Оказавшись на улице, Морозов почувствовал жажду, голод. Рот высох, в голове все путалось. Уснуть бы… Переборов эту слабость, он пошел к почте, на пути увидел ларек, двух мужчин у ларька, встал за ними.

— Пива опять нету, — буркнул передний. — Вечно у них… — И, матюкнувшись, ушел. Сергей купил бутылку ситро и пачку печенья. Тут же, за ларьком, где валялись ящики, сел, выпил всю бутылку, съел половину печенья. И пошел к шоссе.

С машиной ему повезло. Большой грузовик притормозил, шофер спросил:

— Куда тебе?

— В Дукчу.

— Всего-то… Ну, садись. Я думал, ты подальше, попутчиком будешь. Работаешь в совхозе?

— А там совхоз? — Радость робко пробилась к сознанию, улыбка осветила лицо. Совхоз!

— Откуда сам? — любопытствовал шофер.

— С Дебина. Получил новое назначение. — И показал конверт.

— Ну, молись Богу. Срок большой?

— Полтора года осталось.

— Тут и проживешь. Это тебе не «Мальдяк».

— А что — «Мальдяк»? — Сергей не впервые слышал это название.

— Прииск золотой. И кладбище для заключенных. Лучше про него не знать.

Через полчаса Морозов выпрыгнул из кабины доброго шофера, сказал «спасибо» и увидел в сотне шагов от шоссе ярко освещенную лагерную вахту.

Входил он безбоязненно. Конверт отдал лейтенанту, тот прочитал бумагу, оглядел Сергея.

— Нож, пилка, папиросы, водка есть? Расстегни одёжу.

— Ничего нет. Вот, три двугривенника в кармане.

— Ладно, идем. — И пошел впереди к баракам.

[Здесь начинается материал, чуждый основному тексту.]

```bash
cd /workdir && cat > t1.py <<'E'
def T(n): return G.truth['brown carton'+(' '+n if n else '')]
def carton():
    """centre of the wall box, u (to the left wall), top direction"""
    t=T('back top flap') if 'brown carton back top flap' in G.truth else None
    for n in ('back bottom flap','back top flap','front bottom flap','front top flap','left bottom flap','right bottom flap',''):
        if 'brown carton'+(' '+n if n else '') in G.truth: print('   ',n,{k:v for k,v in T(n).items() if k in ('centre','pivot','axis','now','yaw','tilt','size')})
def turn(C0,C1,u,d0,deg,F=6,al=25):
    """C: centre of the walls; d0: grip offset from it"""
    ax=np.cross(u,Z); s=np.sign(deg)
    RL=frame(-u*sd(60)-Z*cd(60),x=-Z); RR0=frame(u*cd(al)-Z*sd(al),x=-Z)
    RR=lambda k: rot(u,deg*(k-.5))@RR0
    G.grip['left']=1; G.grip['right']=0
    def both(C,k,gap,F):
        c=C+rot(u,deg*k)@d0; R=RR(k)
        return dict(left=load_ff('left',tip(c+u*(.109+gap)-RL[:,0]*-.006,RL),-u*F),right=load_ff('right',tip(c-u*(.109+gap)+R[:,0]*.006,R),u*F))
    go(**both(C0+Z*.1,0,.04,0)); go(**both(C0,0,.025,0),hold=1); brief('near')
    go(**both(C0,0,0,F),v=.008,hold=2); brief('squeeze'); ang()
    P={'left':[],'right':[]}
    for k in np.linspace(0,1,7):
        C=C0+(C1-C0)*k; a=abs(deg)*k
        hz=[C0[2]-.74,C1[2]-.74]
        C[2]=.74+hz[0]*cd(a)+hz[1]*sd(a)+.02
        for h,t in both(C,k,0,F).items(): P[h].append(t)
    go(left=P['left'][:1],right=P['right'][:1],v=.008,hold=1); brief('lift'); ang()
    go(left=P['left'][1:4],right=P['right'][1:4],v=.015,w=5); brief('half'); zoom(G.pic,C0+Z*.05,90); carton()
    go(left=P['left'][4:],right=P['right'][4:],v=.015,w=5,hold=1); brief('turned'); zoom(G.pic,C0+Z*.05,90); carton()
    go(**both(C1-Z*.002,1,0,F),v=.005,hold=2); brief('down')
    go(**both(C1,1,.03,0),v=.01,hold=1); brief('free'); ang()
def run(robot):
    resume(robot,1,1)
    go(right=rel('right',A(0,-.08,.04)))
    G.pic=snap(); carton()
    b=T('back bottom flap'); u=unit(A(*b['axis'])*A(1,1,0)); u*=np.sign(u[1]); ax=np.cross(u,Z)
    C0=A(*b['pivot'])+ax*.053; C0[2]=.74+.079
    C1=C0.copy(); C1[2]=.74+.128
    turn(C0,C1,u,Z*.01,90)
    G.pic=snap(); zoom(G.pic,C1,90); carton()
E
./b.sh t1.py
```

Это был обычный барак, в нем горел свет, довольно свободно сидели, лежали заключенные, разговор шел громкий, на минуту-другую приутихли, когда они вошли. Лейтенант подозвал старосту:

— Прими нового, — и ушел.

Староста, мужчина лет тридцати пяти, с лицом сытым и довольным, осмотрел Сергея, спросил — откуда, не выказал удивления, только поморщился, когда узнал, что курева у новенького нет. И показал на свободное место на нарах. После чего интерес к Сергею у него пропал. И очень кстати. Едва сняв ботинки и улегшись под своим полушубком на место, Морозов уже спал мертвым сном.

Столько событий за один день!

* * *

За навигацию 1937/38 года, за какие-нибудь семь месяцев, полдюжины теплоходов с помощью ледоколов «Красин» и «Седов» перевезли с пересылки «Вторая речка», которая находилась под Владивостоком, на Север более ста сорока тысяч заключенных, проживших по нескольку месяцев на пересылке.

До этого события за пять лет, начиная с 1932–1933 годов, по этому же маршруту на Колыму ГУЛАГ успел доставить более шестисот тысяч заключенных, среди которых доля «врагов народа» росла год от году и к тридцать седьмому составляла четыре пятых от общего числа невольных переселенцев.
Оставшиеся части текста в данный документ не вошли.